Центр тяжести (Поляринов) - страница 256

Бертольд Брехт, переводчик «Дон Кихота»

[рассказ Нины Ходжаровой, найденный ее сыном, Петром Портным, в ее черновиках]

В 1922 году мюнхенский театр «Каммершпиле» поставил «Барабаны в ночи», первую серьезную пьесу Бертольда Брехта.

Примерно через три месяца после премьеры другой Бертольд Брехт, – так уж вышло, полный тезка драматурга, – молодой преподаватель из Университета Гумбольдта, переводчик, специалист по творчеству Сервантеса, зашел в ресторан в Берлине.

Он представился, официант провел его к столику и выдал меню. Молодой переводчик ждал друга, Микаэля Штрассера, но к нему подошла молодая девушка. Красивая, светловолосая, в темном пальто и красном шарфе.

«Простите, – сказала она, – я случайно услышала ваше имя. Вы – Бертольд Брехт, правильно?»

Бертольд никогда не интересовался театром и потому, разумеется, ничего не слышал о постановке «Барабанов в ночи». Он кивнул и отложил меню.

«Я только хотела сказать вам, что я в восторге от вашей работы».

Вот так и получилось: их знакомство началось с неловкости. Бертольд решил, что она имеет в виду его недавно опубликованный комментарий к переводу «Дон Кихота». Он пригласил ее присесть и отобедать с ним. Она представилась и немного рассказала о себе: Ольга Осинская, дочь русского дипломата, учусь на переводчика-синхрониста.

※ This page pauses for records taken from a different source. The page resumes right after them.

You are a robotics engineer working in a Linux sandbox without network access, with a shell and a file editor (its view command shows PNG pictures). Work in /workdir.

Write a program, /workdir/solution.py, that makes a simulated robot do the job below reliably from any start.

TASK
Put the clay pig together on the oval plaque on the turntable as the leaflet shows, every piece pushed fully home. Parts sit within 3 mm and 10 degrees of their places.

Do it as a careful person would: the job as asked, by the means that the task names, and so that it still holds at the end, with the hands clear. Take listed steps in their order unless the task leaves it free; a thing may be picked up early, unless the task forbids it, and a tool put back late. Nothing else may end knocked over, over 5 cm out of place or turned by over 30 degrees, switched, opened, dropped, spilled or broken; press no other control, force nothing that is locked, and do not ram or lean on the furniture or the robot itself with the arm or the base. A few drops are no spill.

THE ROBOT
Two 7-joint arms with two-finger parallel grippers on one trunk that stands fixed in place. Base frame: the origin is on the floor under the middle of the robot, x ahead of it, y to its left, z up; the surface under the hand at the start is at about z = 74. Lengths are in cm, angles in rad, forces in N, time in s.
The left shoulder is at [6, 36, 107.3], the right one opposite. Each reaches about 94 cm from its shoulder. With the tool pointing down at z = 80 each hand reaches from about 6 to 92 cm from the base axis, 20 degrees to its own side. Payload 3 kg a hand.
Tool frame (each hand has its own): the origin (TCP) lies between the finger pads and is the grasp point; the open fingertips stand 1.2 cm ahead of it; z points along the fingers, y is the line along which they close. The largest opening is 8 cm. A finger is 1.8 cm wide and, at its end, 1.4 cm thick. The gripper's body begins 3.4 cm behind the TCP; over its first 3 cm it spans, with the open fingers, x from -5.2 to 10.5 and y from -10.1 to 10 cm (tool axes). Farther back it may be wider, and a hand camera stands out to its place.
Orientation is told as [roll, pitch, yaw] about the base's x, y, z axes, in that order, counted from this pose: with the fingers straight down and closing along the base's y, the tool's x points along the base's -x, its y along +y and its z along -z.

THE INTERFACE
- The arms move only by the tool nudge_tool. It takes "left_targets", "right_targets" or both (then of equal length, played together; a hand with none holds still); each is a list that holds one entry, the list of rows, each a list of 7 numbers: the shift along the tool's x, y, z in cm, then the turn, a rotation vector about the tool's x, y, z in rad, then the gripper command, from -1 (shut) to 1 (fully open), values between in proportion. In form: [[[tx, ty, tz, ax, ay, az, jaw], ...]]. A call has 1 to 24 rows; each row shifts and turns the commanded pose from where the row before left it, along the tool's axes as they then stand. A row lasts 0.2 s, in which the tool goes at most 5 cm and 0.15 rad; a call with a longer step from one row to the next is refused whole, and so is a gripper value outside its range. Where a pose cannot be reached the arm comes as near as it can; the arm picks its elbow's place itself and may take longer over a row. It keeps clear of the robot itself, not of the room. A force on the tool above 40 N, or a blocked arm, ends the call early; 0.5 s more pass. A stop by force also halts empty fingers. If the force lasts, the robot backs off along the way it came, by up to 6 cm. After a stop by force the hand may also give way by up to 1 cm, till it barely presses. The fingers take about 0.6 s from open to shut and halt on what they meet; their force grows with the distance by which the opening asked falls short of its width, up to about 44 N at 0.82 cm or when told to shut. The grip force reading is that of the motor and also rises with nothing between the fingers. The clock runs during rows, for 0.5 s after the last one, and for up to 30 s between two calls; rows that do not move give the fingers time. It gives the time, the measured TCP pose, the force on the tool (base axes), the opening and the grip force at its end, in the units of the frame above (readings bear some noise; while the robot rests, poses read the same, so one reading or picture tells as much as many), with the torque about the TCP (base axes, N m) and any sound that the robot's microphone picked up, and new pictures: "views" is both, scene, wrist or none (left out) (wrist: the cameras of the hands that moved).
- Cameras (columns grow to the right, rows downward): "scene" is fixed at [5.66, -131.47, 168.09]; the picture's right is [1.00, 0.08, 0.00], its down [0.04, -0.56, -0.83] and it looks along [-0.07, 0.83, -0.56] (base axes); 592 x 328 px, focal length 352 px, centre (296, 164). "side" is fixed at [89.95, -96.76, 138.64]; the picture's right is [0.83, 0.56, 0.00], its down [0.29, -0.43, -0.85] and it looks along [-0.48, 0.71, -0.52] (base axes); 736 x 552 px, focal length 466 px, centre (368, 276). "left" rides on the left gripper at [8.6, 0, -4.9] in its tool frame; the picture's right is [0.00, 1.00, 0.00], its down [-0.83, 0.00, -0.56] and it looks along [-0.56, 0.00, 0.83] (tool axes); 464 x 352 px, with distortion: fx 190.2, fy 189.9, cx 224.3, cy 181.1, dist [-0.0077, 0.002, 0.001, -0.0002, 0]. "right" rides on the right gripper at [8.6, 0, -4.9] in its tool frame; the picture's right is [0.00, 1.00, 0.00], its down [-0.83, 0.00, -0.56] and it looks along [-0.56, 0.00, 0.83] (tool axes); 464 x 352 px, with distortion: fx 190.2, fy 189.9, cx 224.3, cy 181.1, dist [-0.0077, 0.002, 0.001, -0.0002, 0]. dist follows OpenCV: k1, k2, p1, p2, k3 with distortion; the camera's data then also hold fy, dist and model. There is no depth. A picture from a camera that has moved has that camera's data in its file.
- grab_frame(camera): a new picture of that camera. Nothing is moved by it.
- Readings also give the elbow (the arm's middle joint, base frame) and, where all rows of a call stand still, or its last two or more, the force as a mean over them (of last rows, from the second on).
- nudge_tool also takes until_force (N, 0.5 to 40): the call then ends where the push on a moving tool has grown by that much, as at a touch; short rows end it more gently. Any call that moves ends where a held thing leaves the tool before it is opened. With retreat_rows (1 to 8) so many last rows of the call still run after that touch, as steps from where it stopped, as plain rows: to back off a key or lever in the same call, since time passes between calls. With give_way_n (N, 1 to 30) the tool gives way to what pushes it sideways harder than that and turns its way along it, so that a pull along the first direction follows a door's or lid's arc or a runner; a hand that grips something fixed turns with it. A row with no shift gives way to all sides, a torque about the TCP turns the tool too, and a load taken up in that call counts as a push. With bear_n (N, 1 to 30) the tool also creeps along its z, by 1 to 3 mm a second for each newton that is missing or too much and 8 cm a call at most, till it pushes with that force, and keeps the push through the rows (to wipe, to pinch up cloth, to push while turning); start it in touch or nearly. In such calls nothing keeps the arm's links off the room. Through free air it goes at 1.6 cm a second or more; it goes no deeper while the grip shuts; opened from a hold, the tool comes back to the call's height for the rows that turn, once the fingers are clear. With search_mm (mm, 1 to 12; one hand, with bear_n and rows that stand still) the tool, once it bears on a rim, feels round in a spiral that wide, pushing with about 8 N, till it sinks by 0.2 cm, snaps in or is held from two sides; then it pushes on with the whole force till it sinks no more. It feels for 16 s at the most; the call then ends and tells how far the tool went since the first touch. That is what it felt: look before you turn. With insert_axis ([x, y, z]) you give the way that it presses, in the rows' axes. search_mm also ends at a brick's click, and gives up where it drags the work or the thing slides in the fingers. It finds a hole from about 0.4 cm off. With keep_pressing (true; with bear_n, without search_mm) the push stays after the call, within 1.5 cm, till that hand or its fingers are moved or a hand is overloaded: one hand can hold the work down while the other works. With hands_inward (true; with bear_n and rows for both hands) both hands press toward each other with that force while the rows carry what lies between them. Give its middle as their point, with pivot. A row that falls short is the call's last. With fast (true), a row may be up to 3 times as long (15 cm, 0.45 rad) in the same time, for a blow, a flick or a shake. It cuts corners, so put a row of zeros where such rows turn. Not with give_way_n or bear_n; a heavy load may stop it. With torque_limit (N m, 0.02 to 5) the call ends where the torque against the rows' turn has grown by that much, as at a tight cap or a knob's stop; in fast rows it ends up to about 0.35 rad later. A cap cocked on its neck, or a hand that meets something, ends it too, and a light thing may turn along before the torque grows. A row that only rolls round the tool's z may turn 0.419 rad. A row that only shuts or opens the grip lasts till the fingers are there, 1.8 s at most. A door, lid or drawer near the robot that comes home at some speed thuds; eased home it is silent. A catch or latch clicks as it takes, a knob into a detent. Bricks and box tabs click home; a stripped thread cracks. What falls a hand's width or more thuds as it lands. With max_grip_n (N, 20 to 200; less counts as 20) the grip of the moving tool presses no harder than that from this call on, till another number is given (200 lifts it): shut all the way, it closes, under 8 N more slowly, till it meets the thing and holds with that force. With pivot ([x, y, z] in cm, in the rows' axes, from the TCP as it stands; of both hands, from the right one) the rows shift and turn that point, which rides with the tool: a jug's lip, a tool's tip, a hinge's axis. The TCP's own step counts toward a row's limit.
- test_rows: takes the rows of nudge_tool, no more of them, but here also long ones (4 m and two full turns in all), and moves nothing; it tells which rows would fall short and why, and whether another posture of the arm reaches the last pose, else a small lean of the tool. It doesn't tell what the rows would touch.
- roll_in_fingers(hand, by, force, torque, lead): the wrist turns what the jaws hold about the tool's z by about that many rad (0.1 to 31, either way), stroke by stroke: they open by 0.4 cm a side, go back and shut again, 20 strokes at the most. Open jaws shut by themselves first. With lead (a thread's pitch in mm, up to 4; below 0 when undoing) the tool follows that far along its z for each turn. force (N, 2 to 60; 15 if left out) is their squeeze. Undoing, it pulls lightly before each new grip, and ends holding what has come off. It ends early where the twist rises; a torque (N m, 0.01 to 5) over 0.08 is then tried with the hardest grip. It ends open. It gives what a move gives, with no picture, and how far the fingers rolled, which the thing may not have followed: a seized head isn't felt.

«Я думаю, вас ждет большое будущее», – добавила она, перебирая в руках красный шарф крупной вязки.

Бертольд гордо расправил плечи – ему ужасно льстил тот факт, что его комментарий к «Дон Кихоту» оценили. И что еще важнее – оценила такая красивая (и, несомненно, умная, ведь она читает научные работы о «Дон Кихоте») девушка.

Гордость его, впрочем, тут же сменилась жгучим ощущением неловкости, когда он понял, что его приняли за другого человека.

«Ваша пьеса произвела фурор», – сказала Ольга. Она описывала реакцию людей в зале, цитировала критиков. Он был в смятении, в панике, девушка продолжала говорить, а он не знал, как прервать ее. В конце концов, когда все стало заходить слишком далеко, он нашел в себе силы и с большим трудом, словно пытаясь выплюнуть кляп изо рта, проговорил: «Простите, пожалуйста, но, я боюсь, это какая-то ошибка. Я не пишу пьес».

Девушка замолчала и какое-то время, не моргая, смотрела ему в глаза. Словно ждала, что сейчас он рассмеется и скажет, что пошутил. Но он лишь продолжал извиняться, бормотал что-то.

Девушка встала из-за стола, шумно отодвинув стул и, опустив голову, извинившись и повторяя раз за разом «господи, как же неловко», попятилась к выходу.

Минуты две Бертольд сидел неподвижно, упершись ладонями в стол, словно боролся с внутренней качкой, лицо его горело. Из ступора его вывел подошедший друг, Микаэль Штрассер. «Проклятый гололед, – ворчал он, усаживаясь на тот самый стул, где только что сидела Ольга, – я два раза чуть не упал. Куда смотрят коммунальные службы. Ты уже заказал что-то?»